Poldek Pfefferberg
Poldek
Pfefferberg was instrumental in publicizing the story
of Oscar Schindler. He and his wife Ludmilla were saved by
Schindler - the rest of his family was not as lucky.
Almost 100 perished including his parents, sister and
brother-in-law.
One day, in November 1939, a man knocked on the door, and
Pfefferberg thought it was the Gestapo. It wasn't. It was
Oscar Schindler, a German businessman who had purchased an
enamelware factory that had been confiscated from Jews.
Schindler had come to ask Pfefferberg's mother, an
interior designer, to redecorate his new apartment.
"I was hiding in the next room", Pfefferberg
later said, "but listening to Schindler, I knew he
wasn't Gestapo. Even then I could tell he was a good man.
I began to talk to him and we became friends."
He began to work a little for Schindler, procuring rare
commodities for him on the black market. In 1940, he met
Ludmila Lewinson, and the two were married in the Crakow
ghetto, where Jews were confined. They subsequently worked
for Oscar Schindler in his factory.
Schindler promised the Jews who worked for him that they
would never starve, that he would protect them as best he
could. And he did, building his own workers barracks on
the factory grounds to help alleviate the sufferings of
life in the nearby Plaszow labor camp. He gave safe haven
to as many Jewish workers as possible, insisting to the
occupying Nazi officials that they were essential
workers, a status that kept many from certain death.
"Oscar Schindler was a modern Noah", Pfefferberg
said, "he saved individuals, husbands and wives and
their children, families. It was like the saying: To save
one life is to save the whole world. Schindler called us
his children. In 1944, he was a very wealthy man, a
multimillionaire. He could have taken the money and gone to
Switzerland ... he could have bought Beverly Hills.
But instead, he gambled his life and all of his money to
save us ..."
After the Liberation in Mai, 1945, Poldek and Ludmila had
gone first to Budapest and eventually to Munich where
Poldek - a physical education instructor before the
war - organized a school for displaced children. Oscar
Schindler, too, had settled in Munich where his best
friends, the people he regarded as "his
children", were the Jews he had helped survive.

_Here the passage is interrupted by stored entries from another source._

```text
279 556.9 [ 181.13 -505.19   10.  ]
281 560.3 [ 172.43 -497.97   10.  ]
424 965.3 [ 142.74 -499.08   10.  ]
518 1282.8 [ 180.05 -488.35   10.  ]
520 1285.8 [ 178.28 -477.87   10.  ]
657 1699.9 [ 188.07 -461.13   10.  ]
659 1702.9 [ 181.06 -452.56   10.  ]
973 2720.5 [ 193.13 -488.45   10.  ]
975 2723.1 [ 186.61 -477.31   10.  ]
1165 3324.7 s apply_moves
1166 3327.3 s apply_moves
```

It was there, in the midst of a card game, that Poldek
Pfefferberg made his promise, vowing he would tell the
world what had happened, how even on the days when the air
was black with the ashes from bodies on fire, there was
hope in Crakow because Oscar Schindler was there: "You
protect us, you save us, you feed us - we survived the
Holocaust, the tragedy, the hardship, the sickness, the
beatings, the killings! We must tell your story ..."
Poldek Pfefferberg spent 40 years trying to drum up
interest in the Schindler-Story - and the story was told
so the whole world knew it by heart.